Frankfurt, Germany – Toyota Motor Corp. is setting industry standards with its fair treatment of suppliers, according to the German rubber industry association the WDK.
The automotive major, said WDK, is currently supporting its suppliers “with billions of euros”: enabling wage increases and thereby "developing and protecting" its own supply-chain.
Furthermore, the Japanese car maker has also been accepting “justified price increases” from its suppliers since 2022, WDK president Michael Klein said in a 24 May release.
However, added Klein, the concept of 'fair cooperation', which made German automotive engineering successful in the past, no longer exists in the domestic industry.
“The principle of fairness in contractual matters and in dealing with each other has fallen by the wayside due to the increasingly egocentric maximisation of earnings by car manufacturers,” he commented.
Despite “cost explosions” in energy, freight and raw materials over recent years, suppliers have had "hardly any concessions in delivery obligations to the automotive industry,” said Klein.

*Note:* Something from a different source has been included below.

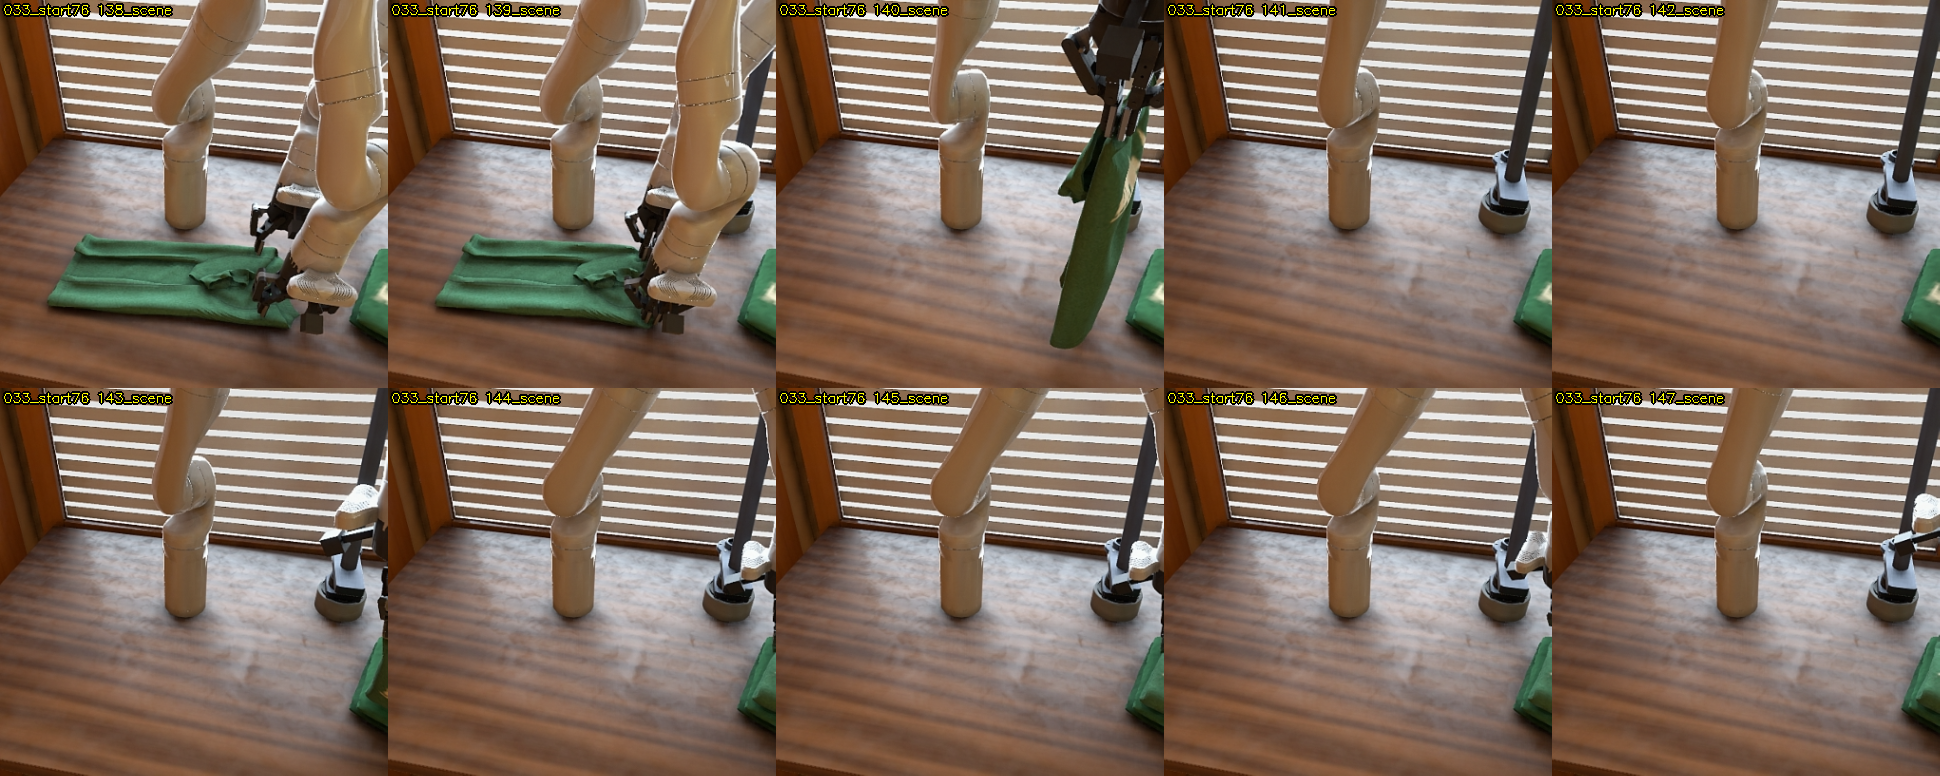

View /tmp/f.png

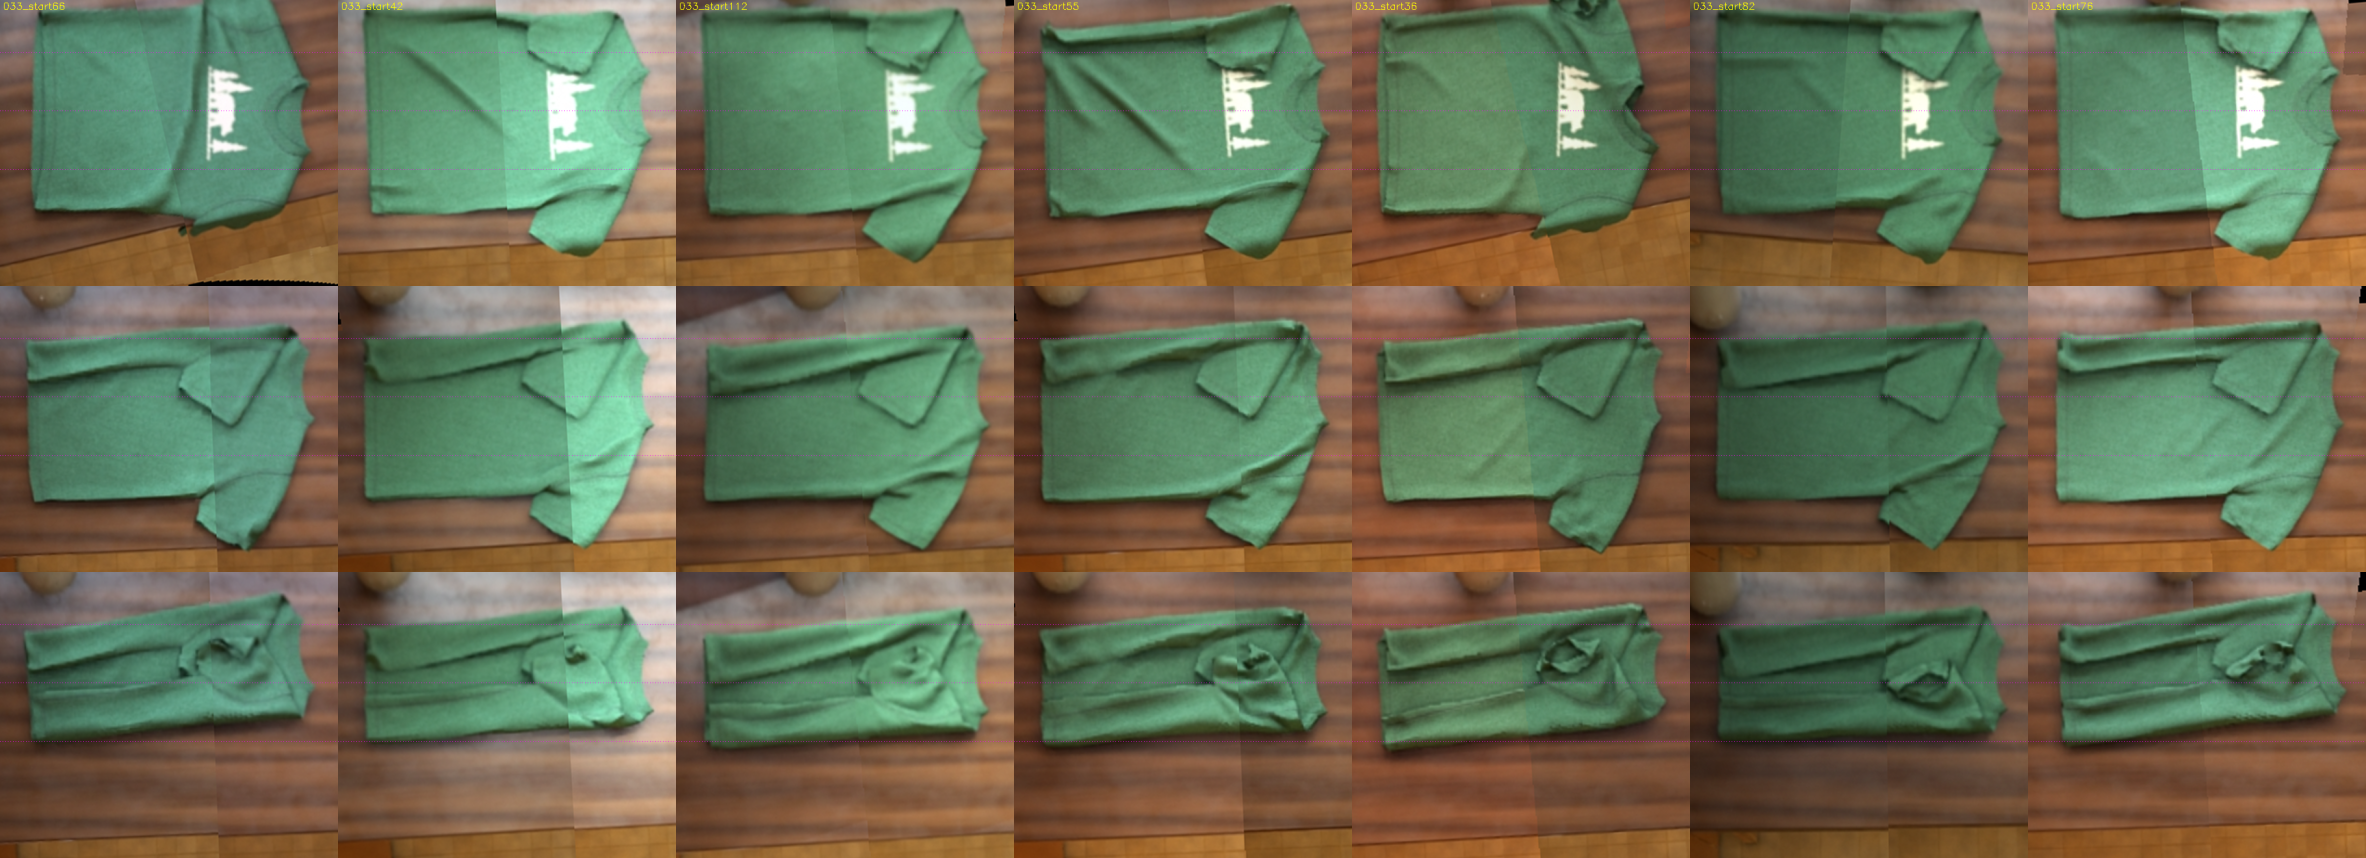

This makes the Toyota approach “all the more astonishing and significant," continued Klein, noting how component suppliers have had to absorb these cost burdens.
Furthermore, he warned that car makers are planning to use “massive Chinese overcapacities in the supplier sector to further increase the price pressure on the German supplier industry.”
"Since the costs, which are too high by international standards, cannot be passed on in the market, liquidity and equity are melting away,” Klein noted.
For many of the companies, he said, “the question arises as to whether Germany is still the right location.”
“The globally positioned corporations from our midst have already answered the question with 'no'," he added.
But, Klein said, Toyota is now showing that a partnership based on cooperation and fairness is sustainable and economical in the long term for everyone involved.
“And the Japanese carmaker is actually living up to its own advertising slogan: 'Nothing is impossible!'" concluded Klein.